Networks, Creativity, and Time: Staying Creative through Brokerage and Network Rejuvenation
Giuseppe Beppe Soda, Pier Vittorio Mannucci & Ronald Burt
Academy of Management Journal, forthcoming

Abstract:

In this paper we adopt a dynamic perspective on networks and creativity to propose that the oft-theorized creative benefits of open networks and heterogeneous content are less likely to be accrued over time if the network is stable. Specifically, we hypothesize that open networks and content heterogeneity will have a more positive effect on creativity when network stability is low. We base our prediction on the fact that over time network stability begets cognitive rigidity and social rigidity, thus limiting individuals’ ability to make use of the creative advantages provided by open networks and heterogeneous content. On the contrary, new ties bring a positive “shock” that pushes individuals in the network to change the way they organize and process knowledge, as well as the way they interact and collaborate – a shock that enables creators to accrue the creative advantages provided by open network structures and heterogeneous content. We test and find support for our theory in a study on the core artists who worked on the TV series Doctor Who between 1963 and 2014.


Productivity, Place, and Plants
Benjamin Schoefer & Oren Ziv
NEBR Working Paper, May 2021

Abstract:

Why do cities differ so much in productivity? Using a split-sample IV strategy, we document that up to three quarters of the large measured dispersion in productivity across US cities is spurious and reflects the "luck of the draw" of idiosyncratically heterogeneous plants. Due to this granularity bias, economies with randomly reallocated plants exhibit nearly as high a variance as the empirical economy. For new plants, four fifths of the raw dispersion reflects granularity bias, and their productivity is only imperfectly correlated with that of older plants, which dominate measured productivity levels. These US-based patterns broadly extend to European countries.


 

The Life Cycle of Businesses and Their Internal Organization
Elizabeth Weber Handwerker, Sara Moreira & David Piccone
AEA Papers and Proceedings, May 2021, Pages 587-592

Abstract:

We document new stylized facts on the occupational mix of businesses in the United States and how their internal organization evolves over their life cycles. Our main empirical finding is that younger businesses have fewer hierarchical layers and lower span of control than comparable older businesses do. Our results suggest that businesses become simultaneously more hierarchical and increase their managerial span of control over their life cycles. We show that this pattern is not entirely driven by selection or differences in size and is pervasive across cohorts and sectors.


The local innovation spillovers of listed firms
Adrien Matray
Journal of Financial Economics, forthcoming

Abstract:

This paper provides evidence of local innovation spillovers (i.e., innovation by one firm fostering innovation by neighboring firms).
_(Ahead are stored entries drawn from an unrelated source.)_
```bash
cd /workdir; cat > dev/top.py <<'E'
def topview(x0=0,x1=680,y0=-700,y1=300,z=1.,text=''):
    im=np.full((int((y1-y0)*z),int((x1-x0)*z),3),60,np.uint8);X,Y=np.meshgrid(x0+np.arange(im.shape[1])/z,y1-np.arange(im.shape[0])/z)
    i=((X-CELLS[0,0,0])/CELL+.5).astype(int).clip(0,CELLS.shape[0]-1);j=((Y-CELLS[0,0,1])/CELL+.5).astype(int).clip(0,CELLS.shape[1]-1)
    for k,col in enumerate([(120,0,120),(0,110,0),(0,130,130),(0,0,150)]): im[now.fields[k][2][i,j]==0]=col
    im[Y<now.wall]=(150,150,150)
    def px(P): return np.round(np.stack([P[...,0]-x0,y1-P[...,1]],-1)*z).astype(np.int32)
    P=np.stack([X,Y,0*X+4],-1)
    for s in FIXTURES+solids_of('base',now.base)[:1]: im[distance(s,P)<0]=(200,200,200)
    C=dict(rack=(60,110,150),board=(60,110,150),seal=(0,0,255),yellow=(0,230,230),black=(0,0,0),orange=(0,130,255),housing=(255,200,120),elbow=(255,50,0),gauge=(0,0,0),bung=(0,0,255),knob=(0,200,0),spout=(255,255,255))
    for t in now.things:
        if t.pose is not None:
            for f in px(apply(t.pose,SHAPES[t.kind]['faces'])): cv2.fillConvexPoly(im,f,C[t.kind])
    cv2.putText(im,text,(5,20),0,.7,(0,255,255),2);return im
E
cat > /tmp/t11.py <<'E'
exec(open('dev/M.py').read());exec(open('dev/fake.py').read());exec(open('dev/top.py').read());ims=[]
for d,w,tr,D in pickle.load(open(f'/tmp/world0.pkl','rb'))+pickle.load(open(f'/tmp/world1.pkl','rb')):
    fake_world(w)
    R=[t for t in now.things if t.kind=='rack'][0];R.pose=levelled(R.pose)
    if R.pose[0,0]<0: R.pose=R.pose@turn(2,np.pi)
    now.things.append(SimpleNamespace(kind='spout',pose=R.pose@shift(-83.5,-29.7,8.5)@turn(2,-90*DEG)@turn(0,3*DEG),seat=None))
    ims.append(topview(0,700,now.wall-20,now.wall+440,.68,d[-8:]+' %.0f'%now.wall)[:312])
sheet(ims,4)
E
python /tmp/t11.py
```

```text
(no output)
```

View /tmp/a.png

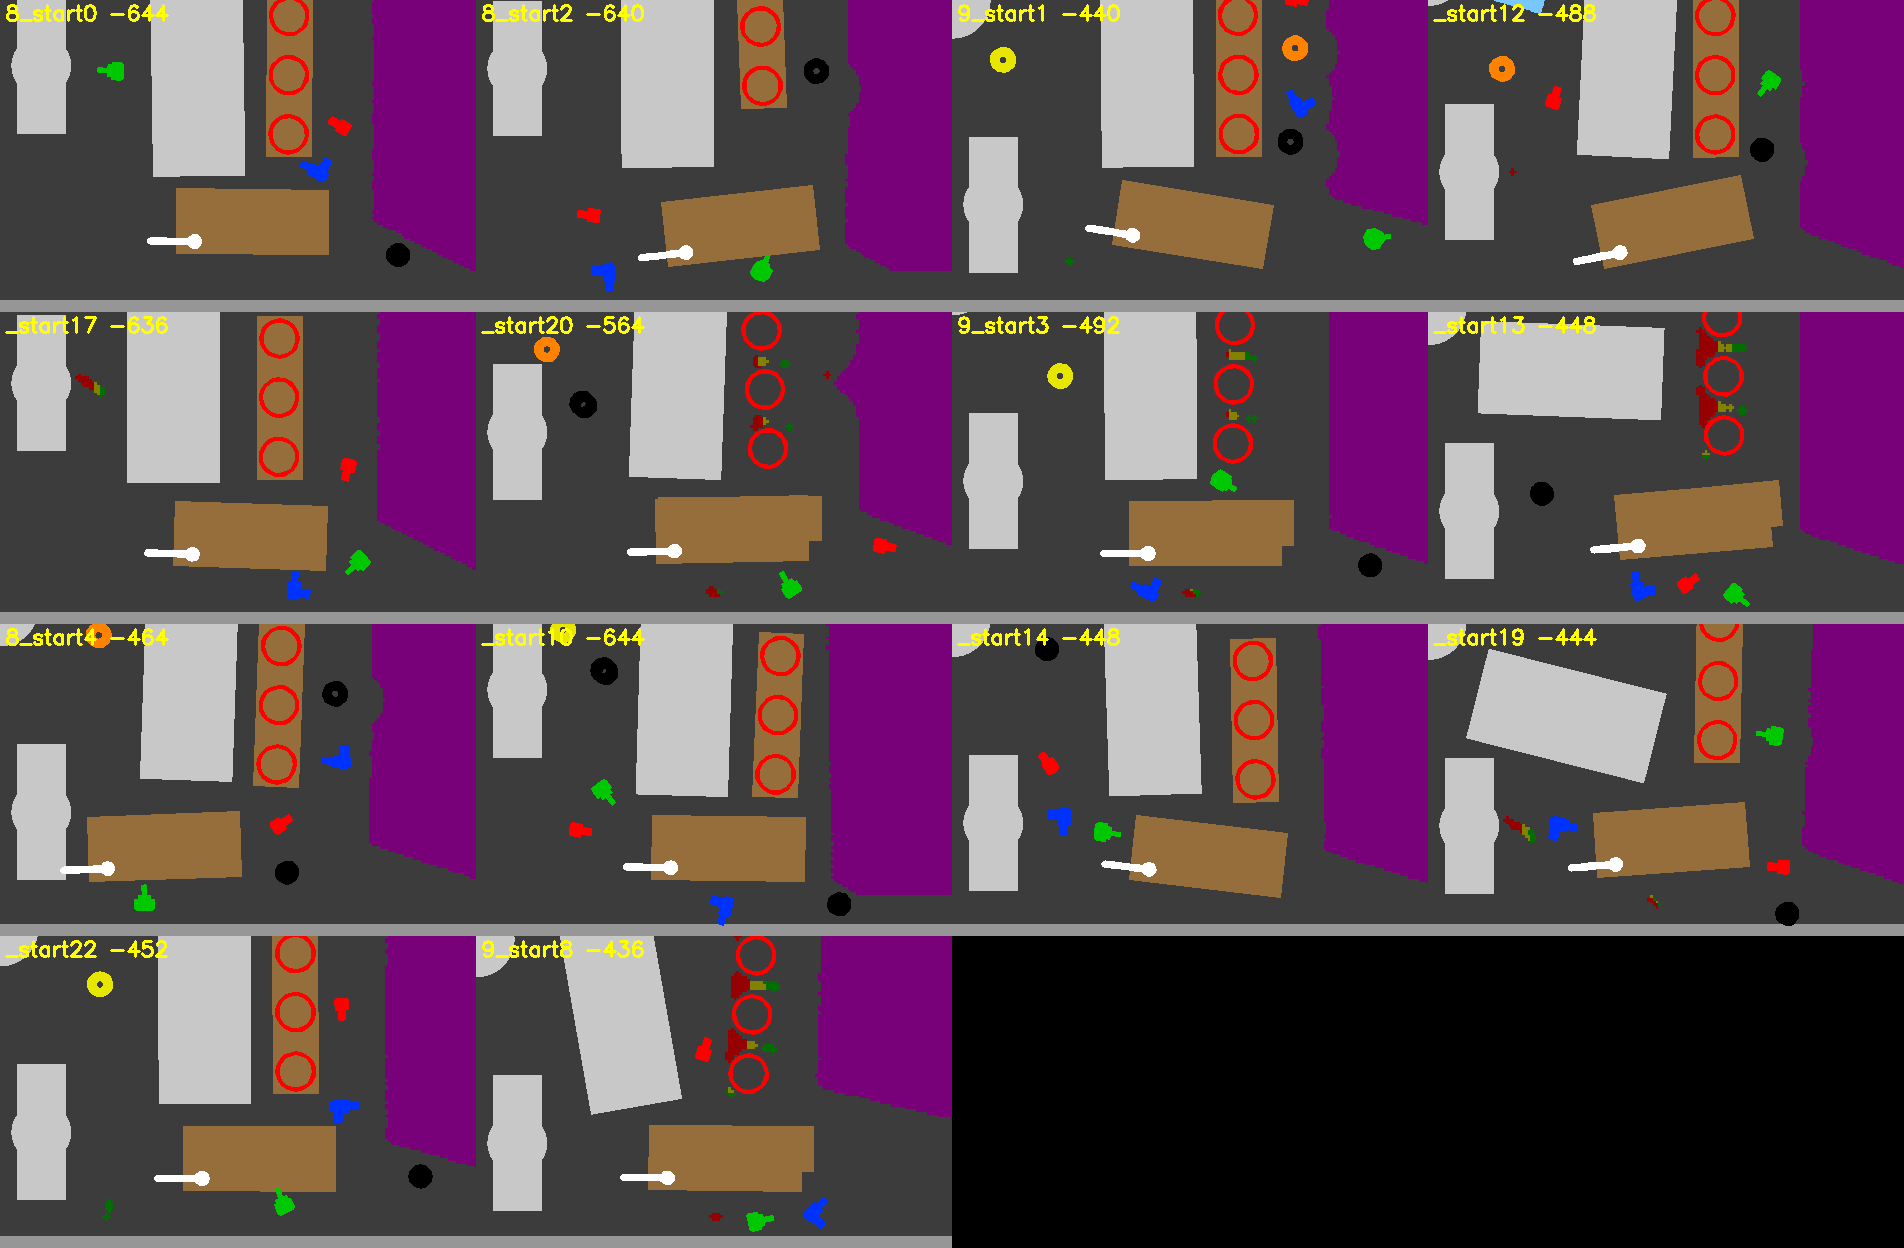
First, I document that exogenous shocks to innovation by listed firms affect innovation by private firms in the same geographical area and that such local innovation spillovers decline rapidly with distance. Second, these local innovation spillovers stem from knowledge diffusing locally through two channels: learning across local firms and inventors moving from their employer to both existing firms and newly started spin-outs. Finally, I study the two-way relations between innovation spillovers and the availability of capital. I find that local innovation spillovers cause venture capital funds from outside the area to invest more in the local area, and that capital availability amplifies local innovation spillovers.